霞ヶ関で日比谷線に乗り換えた。
神谷町、六本木を過ぎて三つ目の広尾で下車。西麻布方面の改札に向かってホームを歩いて運賃の乗り越し精算を済ませて3番出口の狭い階段を登った。
外は雨脚が強くなりはじめていて3番出口の小さな屋根の下には傘についた滴をはらって傘をしまったりする人、折りたたみ傘をバッグから取り出して開いたりする人、雨宿りをする人などで混雑していた。僕はバッグからプリントアウトしてきた小さな地図を取り出して外苑西通りの狭い歩道を天現寺橋方向へ歩き出した。左手に中古屋で買ったLDBOXを持って、右手で傘を差して歩いた。雨はどんどん強くなっていって靴の中が濡れてしまった。
地図にはコインパーキングのある通りを曲がるように案内されていたのだけれど目印のコインパーキングはマンションの建設工事の陰に隠れて見えにくくなってしまっていた。僕は別のコインパーキングを勘違いして曲がってしまっていて目的地を見失った。
強い雨のせいもあって人通りは少ない。住宅やマンションの間、間に小さな喫茶店やレストラン、それに美容室が沢山あってどこも見慣れたチェーン店の看板ではないところが、目の前に見える風景を新鮮にしていたように思う。
しばらく歩くと大きな通りに出て有栖川記念公園にたどり着いた。大きな公園は僕の持っていた地図にも載っていたのでそこからもう一度歩き始めて目的地に向かった。

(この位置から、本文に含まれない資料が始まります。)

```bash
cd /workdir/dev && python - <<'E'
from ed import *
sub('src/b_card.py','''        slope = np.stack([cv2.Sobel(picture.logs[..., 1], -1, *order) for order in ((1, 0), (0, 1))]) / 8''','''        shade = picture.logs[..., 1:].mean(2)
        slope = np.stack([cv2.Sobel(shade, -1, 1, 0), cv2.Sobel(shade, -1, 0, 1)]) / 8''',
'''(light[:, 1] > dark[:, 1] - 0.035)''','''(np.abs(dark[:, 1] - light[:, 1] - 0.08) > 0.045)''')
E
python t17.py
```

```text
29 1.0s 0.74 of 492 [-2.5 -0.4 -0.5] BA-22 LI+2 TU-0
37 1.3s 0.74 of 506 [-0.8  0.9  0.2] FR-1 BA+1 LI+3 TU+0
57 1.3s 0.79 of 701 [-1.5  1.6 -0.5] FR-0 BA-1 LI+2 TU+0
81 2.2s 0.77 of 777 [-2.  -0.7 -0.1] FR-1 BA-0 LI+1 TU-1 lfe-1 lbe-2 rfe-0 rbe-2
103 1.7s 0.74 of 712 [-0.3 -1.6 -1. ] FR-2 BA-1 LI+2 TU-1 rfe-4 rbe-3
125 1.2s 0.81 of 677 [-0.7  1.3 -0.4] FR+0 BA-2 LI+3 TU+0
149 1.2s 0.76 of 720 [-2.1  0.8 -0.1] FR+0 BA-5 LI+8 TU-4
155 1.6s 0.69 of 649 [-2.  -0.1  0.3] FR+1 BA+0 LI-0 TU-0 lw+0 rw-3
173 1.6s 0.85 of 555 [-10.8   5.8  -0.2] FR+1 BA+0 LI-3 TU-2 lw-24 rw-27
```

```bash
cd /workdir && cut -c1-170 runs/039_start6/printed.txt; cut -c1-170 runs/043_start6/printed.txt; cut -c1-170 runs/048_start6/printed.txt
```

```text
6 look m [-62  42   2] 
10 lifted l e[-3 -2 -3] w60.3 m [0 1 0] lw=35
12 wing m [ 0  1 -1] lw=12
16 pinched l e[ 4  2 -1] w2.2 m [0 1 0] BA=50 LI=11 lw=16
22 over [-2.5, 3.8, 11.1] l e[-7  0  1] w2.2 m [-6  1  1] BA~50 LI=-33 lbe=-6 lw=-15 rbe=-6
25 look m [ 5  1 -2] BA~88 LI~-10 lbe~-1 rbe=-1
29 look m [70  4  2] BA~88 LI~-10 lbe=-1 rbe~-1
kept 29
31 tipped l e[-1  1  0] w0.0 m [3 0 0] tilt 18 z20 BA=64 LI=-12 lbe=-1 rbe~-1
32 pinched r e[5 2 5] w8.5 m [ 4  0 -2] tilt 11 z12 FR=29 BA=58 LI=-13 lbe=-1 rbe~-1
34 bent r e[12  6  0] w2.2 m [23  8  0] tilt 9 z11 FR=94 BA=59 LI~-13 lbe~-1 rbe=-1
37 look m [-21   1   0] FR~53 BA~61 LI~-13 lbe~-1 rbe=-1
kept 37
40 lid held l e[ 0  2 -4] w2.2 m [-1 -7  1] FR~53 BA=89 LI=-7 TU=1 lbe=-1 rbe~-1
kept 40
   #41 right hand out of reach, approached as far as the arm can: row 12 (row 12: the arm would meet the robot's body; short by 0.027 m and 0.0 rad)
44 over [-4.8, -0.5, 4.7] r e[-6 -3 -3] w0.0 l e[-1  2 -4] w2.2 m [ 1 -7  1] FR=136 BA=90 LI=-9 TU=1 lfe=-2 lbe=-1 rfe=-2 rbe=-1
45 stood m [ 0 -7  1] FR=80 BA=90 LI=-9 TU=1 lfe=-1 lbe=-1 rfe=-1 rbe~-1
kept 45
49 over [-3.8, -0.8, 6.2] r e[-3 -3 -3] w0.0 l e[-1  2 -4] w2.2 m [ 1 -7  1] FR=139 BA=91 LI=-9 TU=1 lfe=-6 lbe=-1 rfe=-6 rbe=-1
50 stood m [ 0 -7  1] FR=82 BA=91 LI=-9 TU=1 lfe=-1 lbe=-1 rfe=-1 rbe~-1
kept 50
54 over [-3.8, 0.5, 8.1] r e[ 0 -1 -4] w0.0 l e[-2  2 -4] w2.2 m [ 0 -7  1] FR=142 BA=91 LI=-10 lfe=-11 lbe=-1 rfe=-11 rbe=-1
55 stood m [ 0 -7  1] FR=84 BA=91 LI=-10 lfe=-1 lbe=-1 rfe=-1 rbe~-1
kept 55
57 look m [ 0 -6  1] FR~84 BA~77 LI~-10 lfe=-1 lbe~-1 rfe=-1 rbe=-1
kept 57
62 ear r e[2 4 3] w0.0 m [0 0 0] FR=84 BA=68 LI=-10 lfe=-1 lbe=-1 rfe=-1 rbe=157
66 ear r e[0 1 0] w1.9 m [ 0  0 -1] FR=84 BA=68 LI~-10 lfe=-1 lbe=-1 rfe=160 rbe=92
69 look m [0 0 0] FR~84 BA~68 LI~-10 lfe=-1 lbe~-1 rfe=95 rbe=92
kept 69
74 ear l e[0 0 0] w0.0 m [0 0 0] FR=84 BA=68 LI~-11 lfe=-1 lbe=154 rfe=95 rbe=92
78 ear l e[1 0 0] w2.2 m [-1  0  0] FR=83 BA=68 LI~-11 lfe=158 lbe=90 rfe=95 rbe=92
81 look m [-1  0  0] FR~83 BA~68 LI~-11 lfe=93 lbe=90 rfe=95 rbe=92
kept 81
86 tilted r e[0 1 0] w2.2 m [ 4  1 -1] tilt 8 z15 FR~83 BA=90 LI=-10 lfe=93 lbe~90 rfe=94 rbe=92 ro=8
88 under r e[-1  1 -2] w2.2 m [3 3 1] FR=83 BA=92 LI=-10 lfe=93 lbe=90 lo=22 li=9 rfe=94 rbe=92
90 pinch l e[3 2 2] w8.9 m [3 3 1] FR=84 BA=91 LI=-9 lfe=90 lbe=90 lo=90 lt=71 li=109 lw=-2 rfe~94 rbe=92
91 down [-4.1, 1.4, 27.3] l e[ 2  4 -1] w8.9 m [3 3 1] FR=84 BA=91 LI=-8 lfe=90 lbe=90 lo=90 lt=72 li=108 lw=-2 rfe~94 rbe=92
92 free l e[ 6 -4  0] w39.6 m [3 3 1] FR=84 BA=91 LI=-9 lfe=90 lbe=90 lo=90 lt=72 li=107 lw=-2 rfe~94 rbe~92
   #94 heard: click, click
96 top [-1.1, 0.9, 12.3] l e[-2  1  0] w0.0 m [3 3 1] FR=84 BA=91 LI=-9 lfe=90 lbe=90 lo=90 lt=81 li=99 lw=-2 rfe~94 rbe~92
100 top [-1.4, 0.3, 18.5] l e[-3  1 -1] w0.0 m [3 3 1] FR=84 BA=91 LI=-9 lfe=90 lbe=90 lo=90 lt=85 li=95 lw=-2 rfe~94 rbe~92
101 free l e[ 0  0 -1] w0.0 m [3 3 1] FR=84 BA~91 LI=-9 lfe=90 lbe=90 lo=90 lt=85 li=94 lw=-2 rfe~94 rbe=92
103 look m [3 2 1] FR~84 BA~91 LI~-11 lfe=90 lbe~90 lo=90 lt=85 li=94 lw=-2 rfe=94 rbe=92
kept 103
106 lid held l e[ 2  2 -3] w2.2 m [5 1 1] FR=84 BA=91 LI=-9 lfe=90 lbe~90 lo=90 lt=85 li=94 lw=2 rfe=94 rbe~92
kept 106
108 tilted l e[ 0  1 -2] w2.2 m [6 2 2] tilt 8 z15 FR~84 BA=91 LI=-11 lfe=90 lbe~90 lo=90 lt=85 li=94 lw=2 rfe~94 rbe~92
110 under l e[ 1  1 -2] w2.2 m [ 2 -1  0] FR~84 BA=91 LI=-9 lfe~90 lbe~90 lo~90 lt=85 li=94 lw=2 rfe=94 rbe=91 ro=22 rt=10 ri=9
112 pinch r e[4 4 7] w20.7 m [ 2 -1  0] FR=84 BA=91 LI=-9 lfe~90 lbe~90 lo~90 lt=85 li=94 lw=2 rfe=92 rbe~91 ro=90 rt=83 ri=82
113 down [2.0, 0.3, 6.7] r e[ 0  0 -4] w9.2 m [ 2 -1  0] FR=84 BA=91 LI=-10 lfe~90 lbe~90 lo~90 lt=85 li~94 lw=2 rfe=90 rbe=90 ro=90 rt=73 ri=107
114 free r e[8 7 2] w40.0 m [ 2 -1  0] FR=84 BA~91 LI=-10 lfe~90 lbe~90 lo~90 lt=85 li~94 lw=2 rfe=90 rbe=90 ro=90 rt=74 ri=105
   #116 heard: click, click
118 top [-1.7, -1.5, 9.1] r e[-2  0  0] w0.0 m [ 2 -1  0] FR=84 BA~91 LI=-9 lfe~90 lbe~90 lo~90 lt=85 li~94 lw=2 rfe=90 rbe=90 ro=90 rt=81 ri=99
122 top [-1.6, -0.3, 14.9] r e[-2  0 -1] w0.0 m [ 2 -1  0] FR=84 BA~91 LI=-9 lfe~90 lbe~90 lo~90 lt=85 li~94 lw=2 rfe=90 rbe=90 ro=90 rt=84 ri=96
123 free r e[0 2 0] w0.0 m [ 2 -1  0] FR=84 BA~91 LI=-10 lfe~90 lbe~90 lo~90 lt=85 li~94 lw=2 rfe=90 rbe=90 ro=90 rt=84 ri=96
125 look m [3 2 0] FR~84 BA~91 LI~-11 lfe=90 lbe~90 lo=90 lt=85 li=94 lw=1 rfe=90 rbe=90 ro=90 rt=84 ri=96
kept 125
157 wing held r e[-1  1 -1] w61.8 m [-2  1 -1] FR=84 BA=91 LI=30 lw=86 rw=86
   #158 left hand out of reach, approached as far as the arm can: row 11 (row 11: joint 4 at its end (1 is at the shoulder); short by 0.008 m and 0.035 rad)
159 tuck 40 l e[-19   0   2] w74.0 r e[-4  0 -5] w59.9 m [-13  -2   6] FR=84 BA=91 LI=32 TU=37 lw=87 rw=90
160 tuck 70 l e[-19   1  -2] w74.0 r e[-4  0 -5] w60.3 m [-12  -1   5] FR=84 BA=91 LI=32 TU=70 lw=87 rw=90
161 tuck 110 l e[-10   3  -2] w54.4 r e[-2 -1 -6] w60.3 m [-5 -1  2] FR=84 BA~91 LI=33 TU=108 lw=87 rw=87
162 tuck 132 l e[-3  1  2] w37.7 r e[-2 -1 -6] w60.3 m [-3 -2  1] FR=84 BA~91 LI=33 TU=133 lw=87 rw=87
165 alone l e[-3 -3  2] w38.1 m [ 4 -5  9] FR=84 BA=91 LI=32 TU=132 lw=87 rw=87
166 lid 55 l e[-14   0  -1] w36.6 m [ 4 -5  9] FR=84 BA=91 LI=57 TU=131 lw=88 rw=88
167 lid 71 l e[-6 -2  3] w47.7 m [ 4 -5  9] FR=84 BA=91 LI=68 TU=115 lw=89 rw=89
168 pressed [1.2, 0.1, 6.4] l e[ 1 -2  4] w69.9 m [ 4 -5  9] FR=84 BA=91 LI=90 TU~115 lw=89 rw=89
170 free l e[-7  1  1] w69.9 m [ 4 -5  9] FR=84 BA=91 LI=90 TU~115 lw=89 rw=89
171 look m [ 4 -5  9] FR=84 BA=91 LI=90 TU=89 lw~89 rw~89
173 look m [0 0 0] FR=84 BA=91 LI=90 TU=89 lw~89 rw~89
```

Kisei Kobayashi Exhibition
2005.12.16 tue - 2006.01.22 sun
小さな写真展だった。美大生とかがギャラリーを借りて作品を展示するようなそんな感じだった。
受付の人もいなくてお客さんは僕一人だった。
少ない写真の中にも感じることは沢山あった。もっと見てみたいと思ったし、これから先のことを思ったりもした。ギャラリーの外の屋根の下に置かれた革張りのソファーに腰掛けて、テーブルに無造作に置かれたファイルをめくって今回の写真展の紹介文を読んだ。写真展にタイトルがあることを知った。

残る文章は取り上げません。